L'exercice de l'état entre dans la catégorie des œuvres qui nous font mieux comprendre le monde dans le quel nous vivons. Ou si ce n'est mieux, en tout cas différemment.
C'est vrai, elle n'utilise pas pour ça l'allégorie, la satire, ou tout autre figure de style souvent utilisée par les grands cinéastes. C'est plutôt direct, frontal, abrupt. Pour autant, ce qui est de l'ordre de l'artistique n'est absolument pas négligé: l'interprétation est superbe et les idées de réalisation ne manquent pas. La scène onirique inaugurale est inoubliable en plus de comporter un aspect graphique somptueux. La scène de l'accident est elle aussi plutôt mémorable.
Pour en revenir au contenu, deux idées fortes éclaboussent le film d'une grande classe.
La première, assez convenue (montrer un animal politique de l'intérieur) est magistralement écrite.
A tel point qu'on peut presque comparer cet exercice à la série "the west wing", ce qui n'est pas un mince compliment chez moi. Le résultat de cette étude quasi-clinique est confondant. Une nouvelle fois, on se perd en conjectures: comment quelqu'un qui nous ressemble tant peut-il aussi être si diamétralement différent ? En s'approchant au plus près de son sujet, Pierre Schöeller rend son ministre proche et totalement étrange quand à sa façon de vivre. Comment peut-on avoir envie de se lever à 4 heures du matin pour se faire héliporter sur le lieu d'un drame et être confronté à la mort, aux familles éplorées, avant de rentrer sur Paris pour se frotter à un animateur hargneux sur une radio de grande écoute ? Qui pourrait avoir envie de ça ?
La deuxième, plus singulière, fait la force du récit. Elle permet de répondre à la question posée un peu plus haut.
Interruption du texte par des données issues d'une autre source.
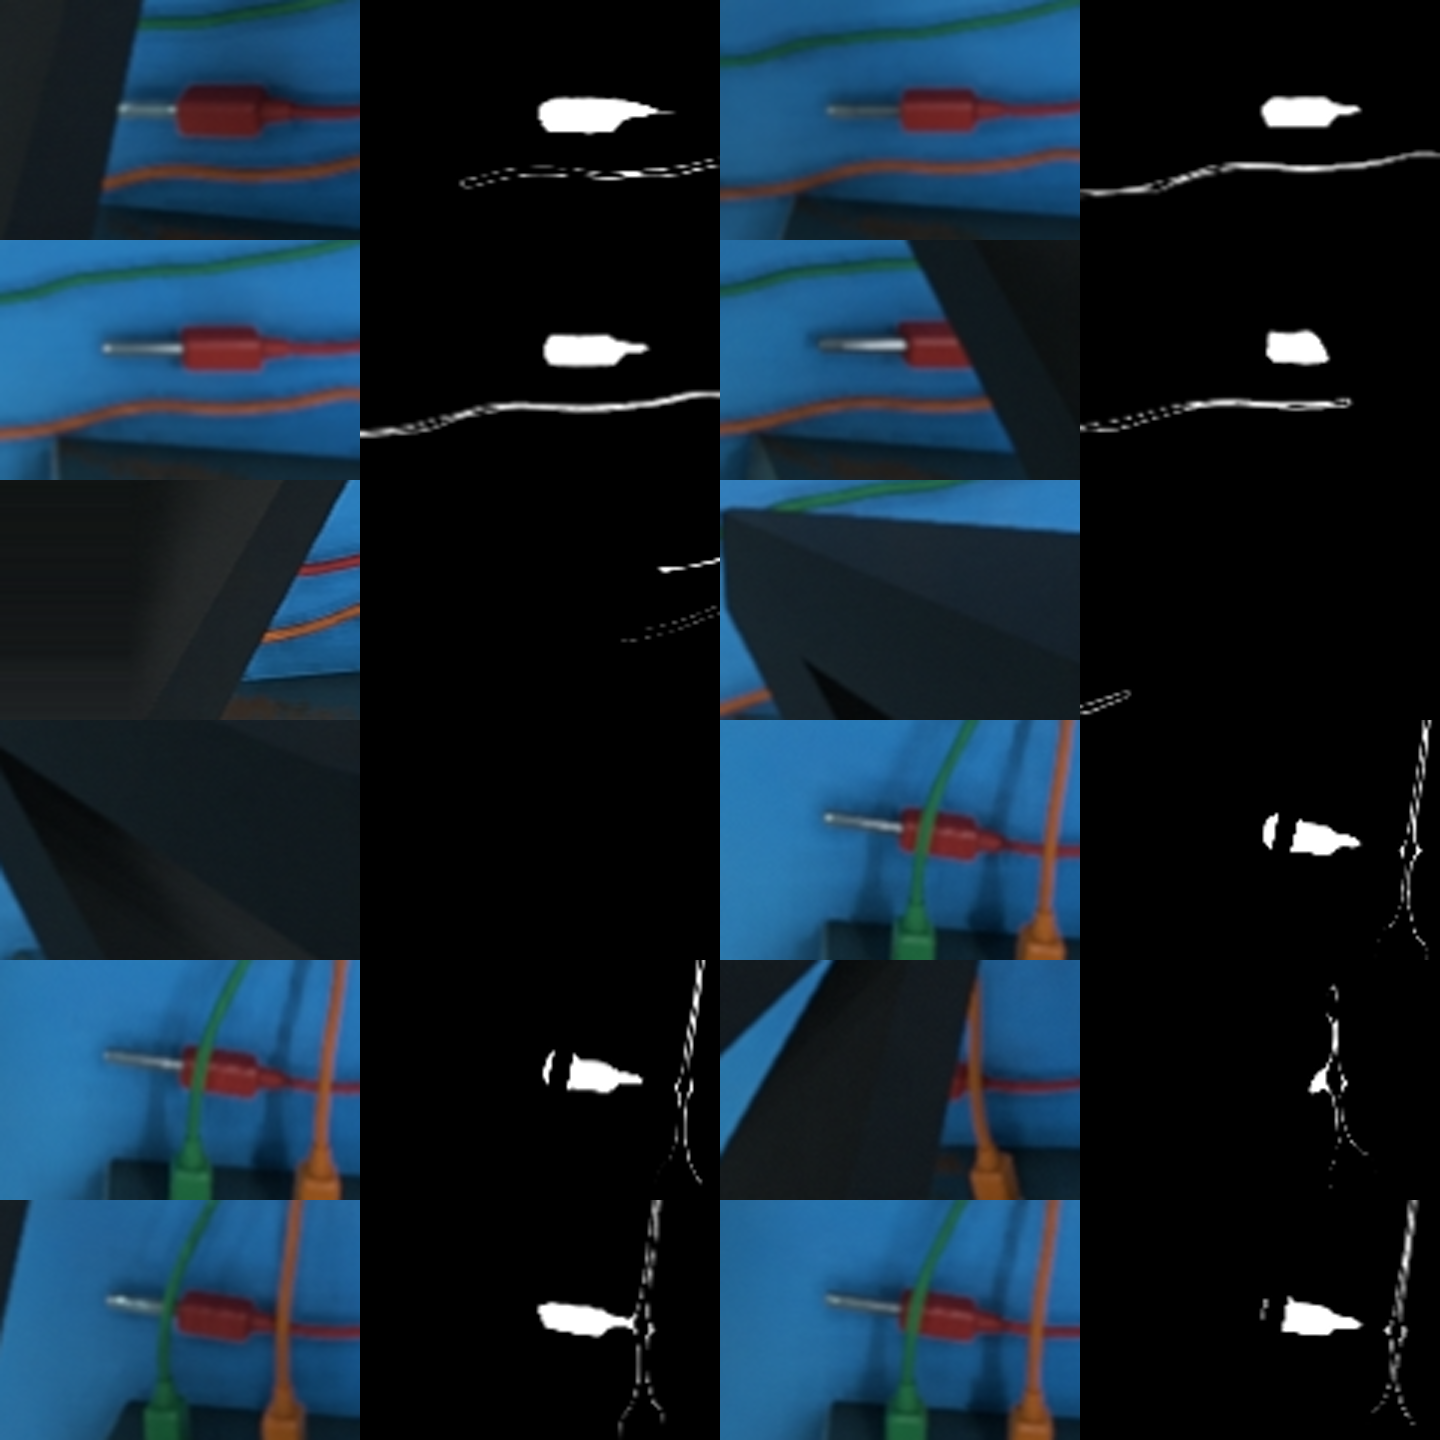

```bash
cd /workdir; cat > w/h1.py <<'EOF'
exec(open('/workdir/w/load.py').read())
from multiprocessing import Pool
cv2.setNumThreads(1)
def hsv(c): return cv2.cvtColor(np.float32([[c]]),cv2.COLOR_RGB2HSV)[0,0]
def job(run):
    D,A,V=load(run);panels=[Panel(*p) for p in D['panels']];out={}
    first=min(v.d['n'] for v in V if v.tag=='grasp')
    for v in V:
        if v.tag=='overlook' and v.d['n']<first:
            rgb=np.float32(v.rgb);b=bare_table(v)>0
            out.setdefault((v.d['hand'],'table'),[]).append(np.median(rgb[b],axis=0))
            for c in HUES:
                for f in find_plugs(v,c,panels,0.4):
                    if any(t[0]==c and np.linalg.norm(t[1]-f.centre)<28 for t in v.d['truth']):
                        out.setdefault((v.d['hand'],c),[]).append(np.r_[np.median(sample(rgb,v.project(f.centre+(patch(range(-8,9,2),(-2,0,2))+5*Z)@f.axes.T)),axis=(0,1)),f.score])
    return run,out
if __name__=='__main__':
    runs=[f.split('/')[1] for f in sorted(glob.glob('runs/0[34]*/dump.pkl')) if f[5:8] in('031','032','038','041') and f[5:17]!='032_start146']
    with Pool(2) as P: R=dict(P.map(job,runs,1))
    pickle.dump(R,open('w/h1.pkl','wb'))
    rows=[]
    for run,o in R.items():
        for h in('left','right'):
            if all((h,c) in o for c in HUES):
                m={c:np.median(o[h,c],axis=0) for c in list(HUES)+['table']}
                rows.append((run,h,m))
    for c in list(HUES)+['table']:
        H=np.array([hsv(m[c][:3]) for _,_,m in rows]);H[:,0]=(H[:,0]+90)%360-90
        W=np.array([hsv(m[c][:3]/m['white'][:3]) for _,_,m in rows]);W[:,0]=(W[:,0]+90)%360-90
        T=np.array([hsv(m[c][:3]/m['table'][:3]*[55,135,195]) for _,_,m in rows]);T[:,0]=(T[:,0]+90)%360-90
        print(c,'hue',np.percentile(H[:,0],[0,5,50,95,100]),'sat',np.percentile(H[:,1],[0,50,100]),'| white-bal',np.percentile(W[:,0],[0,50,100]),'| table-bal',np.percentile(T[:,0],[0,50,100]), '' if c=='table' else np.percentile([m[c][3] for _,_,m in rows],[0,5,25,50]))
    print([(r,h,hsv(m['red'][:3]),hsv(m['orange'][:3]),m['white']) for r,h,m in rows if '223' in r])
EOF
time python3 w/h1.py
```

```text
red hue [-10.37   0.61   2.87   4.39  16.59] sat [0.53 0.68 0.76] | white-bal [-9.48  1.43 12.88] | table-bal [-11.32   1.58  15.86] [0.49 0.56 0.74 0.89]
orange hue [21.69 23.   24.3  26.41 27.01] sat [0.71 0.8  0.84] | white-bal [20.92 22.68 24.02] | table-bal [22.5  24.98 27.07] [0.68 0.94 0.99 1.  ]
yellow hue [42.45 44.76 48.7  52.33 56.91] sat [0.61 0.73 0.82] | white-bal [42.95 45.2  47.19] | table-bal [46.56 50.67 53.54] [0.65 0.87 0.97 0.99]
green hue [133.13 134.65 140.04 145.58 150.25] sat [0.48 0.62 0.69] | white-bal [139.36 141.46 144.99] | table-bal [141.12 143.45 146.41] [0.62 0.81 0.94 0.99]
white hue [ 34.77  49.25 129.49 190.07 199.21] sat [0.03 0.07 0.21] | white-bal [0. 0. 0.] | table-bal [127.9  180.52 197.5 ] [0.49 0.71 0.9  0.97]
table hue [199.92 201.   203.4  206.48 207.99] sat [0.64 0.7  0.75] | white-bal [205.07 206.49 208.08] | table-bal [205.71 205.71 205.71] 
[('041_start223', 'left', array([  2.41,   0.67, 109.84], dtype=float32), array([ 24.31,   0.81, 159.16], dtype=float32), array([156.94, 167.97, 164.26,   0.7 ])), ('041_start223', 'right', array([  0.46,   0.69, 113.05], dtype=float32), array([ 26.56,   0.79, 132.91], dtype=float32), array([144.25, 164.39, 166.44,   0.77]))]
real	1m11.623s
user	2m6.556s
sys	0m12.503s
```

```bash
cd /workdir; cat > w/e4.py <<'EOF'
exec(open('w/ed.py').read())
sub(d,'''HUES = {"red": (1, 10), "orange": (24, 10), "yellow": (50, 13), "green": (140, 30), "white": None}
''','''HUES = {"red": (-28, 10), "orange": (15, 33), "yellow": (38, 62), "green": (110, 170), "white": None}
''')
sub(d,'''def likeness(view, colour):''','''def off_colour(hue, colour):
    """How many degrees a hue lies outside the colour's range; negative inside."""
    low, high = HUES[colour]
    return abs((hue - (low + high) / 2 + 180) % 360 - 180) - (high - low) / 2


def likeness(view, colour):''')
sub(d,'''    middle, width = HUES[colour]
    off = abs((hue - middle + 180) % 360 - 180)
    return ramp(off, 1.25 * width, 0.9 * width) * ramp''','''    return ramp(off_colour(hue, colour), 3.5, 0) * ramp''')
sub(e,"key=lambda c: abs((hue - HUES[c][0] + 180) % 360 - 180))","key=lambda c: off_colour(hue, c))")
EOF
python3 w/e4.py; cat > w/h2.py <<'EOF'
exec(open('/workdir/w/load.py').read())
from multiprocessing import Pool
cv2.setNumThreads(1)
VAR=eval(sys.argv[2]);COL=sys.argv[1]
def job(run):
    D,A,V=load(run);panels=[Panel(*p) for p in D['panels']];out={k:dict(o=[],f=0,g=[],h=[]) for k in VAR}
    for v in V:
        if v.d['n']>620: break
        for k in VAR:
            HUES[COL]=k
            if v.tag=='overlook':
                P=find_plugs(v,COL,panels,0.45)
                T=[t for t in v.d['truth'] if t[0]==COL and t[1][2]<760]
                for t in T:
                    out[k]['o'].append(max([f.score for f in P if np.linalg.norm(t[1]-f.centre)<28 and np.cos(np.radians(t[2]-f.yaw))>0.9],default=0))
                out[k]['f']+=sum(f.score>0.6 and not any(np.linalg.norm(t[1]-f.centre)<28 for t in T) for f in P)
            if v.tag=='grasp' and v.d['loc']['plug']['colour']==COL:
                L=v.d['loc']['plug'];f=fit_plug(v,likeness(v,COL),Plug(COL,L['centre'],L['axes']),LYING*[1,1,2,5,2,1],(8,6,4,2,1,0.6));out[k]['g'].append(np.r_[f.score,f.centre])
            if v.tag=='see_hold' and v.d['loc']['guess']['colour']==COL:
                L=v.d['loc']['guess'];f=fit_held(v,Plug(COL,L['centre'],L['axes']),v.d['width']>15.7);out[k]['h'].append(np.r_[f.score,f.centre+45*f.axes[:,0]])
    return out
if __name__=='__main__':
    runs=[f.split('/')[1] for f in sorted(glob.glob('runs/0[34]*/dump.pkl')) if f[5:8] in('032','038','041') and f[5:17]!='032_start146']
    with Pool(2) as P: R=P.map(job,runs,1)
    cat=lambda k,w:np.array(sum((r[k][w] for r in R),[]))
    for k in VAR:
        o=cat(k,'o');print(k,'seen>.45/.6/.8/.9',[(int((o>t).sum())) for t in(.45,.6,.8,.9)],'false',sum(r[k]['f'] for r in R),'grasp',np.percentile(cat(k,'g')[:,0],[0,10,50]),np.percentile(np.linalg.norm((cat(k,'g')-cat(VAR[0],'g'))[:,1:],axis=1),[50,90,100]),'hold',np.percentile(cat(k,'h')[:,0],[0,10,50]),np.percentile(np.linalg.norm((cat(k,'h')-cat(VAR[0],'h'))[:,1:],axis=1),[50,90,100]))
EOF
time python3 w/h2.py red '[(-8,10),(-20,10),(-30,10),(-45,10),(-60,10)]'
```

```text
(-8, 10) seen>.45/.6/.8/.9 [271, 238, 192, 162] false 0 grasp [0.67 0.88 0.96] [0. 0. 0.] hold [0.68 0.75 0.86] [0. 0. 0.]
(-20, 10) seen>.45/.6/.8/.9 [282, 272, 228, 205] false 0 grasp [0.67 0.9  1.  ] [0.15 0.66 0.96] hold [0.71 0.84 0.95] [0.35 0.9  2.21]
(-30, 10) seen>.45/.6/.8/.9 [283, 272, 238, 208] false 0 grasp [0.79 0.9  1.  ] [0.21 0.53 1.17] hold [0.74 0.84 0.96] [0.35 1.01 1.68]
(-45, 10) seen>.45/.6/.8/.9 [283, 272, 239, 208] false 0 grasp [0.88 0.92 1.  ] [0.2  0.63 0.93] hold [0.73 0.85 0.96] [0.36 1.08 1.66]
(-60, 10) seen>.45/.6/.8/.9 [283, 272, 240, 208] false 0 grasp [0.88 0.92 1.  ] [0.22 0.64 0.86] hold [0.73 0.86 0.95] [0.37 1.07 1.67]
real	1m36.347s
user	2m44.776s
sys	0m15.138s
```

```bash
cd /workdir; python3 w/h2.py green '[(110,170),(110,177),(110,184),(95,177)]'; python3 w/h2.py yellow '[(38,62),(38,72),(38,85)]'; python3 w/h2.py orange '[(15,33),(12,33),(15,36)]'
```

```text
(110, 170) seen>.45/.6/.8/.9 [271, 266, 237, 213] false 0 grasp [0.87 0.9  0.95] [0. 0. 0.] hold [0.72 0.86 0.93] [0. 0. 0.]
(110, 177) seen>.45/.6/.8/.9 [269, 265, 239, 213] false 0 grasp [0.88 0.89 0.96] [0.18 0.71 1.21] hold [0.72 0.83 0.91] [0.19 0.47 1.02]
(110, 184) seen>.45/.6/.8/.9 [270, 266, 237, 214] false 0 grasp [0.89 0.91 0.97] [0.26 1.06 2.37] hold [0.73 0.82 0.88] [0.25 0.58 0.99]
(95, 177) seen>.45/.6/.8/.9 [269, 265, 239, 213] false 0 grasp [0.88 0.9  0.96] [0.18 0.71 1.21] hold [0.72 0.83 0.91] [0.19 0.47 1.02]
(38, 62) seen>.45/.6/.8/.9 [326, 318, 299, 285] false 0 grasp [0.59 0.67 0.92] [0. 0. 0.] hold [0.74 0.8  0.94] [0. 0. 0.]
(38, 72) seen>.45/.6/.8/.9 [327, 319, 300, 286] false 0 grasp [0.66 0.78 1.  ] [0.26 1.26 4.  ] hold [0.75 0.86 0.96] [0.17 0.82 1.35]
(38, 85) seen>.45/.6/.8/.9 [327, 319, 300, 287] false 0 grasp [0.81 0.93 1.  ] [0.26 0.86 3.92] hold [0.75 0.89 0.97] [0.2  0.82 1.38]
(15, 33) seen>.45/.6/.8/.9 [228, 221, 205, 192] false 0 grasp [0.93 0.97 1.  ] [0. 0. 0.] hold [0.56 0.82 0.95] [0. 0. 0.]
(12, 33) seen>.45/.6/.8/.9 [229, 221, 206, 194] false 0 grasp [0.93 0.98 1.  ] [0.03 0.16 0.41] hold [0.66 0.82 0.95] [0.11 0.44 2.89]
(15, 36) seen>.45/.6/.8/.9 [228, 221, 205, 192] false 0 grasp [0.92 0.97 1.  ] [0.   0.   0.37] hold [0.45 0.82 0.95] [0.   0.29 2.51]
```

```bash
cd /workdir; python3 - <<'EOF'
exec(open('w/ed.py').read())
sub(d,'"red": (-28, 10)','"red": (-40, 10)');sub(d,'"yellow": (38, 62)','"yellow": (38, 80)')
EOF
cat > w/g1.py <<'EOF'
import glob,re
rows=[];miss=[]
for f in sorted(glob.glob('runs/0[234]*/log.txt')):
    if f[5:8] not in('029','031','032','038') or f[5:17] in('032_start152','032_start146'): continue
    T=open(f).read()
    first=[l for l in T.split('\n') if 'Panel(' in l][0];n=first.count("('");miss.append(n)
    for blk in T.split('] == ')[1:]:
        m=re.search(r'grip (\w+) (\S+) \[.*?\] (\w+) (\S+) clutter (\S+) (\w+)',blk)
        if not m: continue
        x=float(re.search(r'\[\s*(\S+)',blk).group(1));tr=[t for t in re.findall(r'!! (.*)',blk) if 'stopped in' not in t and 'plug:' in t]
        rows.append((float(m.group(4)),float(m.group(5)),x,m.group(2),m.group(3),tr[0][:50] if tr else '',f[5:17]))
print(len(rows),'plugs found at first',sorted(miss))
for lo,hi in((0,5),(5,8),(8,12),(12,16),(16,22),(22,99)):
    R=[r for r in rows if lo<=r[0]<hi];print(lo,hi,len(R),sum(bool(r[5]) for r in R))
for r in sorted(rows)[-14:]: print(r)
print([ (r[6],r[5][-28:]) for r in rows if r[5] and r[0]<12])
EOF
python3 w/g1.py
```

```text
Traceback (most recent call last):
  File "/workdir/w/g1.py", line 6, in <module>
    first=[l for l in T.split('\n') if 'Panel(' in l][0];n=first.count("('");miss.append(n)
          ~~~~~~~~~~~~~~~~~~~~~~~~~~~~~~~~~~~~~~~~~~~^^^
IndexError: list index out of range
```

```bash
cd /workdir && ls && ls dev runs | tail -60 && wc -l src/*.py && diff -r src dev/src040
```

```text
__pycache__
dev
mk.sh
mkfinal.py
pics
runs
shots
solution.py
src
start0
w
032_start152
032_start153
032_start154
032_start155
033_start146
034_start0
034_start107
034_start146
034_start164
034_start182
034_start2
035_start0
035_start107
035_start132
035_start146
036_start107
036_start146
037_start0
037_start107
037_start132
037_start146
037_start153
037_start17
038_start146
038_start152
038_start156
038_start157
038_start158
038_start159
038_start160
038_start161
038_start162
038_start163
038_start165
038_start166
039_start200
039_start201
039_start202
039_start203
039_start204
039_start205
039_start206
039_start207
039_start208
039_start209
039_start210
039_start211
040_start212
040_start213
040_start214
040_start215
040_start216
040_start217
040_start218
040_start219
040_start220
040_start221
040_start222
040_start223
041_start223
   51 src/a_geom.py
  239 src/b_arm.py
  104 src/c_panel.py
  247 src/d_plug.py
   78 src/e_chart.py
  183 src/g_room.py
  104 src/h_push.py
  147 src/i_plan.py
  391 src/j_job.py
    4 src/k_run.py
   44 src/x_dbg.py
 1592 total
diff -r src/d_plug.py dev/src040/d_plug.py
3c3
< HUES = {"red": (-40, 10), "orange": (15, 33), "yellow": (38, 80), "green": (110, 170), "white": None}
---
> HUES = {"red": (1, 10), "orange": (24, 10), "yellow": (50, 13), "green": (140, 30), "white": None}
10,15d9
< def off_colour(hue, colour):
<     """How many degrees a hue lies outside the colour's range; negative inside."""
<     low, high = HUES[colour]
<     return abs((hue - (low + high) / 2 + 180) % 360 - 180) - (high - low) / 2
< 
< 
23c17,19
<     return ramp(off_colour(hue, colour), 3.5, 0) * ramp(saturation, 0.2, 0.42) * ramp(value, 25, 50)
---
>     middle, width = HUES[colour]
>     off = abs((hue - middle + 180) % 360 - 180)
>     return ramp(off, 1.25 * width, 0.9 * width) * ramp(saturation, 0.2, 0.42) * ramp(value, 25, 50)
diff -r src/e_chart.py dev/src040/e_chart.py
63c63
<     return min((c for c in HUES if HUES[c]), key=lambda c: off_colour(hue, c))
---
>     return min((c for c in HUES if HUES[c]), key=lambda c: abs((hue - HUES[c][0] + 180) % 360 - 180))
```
Très rapidement, le ministre se confronte à son reflet dans la glace et marmonne un mantra qui constitue la colonne vertébrale de son action. Bertrand de Saint-Jean se considère comme un tigre affamé seul face à tous. C'est ce crédo qui guide son action, sa vie. Et c'est en ce seul sens que cette trajectoire se conçoit
Cela explique les relations de travail basée sur des seuls rapports de force.
Vis-à-vis de ses supérieurs (on exécute les ordres quitte à renier ses plus intimes convictions), vis-à-vis des collègues (lutte classique pour obtenir le leadership), vis-à-vis des subalternes (dont on peut, quelque soient les liens qui vous lient à eux, et quelque soit le niveau d'exigence que vous demandez, se séparer en une fraction de seconde) et vis-à-vis de tous les autres (femme-ombre floue, amis inexistants... "4000 contacts et aucun ami !")
Le pouvoir, quelque soit la forme, garde ses codes. En entreprise, dans l'armée et au gouvernement, les supérieurs sont appelés par des diminutifs attachés à leur fonction. Entendre le premier ministre (le PM) parler du président de la république sous le vocable de "PR", se confondant habilement avec la figure du père, est délectable.
En évitant tous les pièges habituels inhérents à ce genre de production, en contournant tous les clichés, en collant à son sujet avec rigueur et en évitant tout manichéisme, Pierre Schöller réalise un grand film. Une prouesse.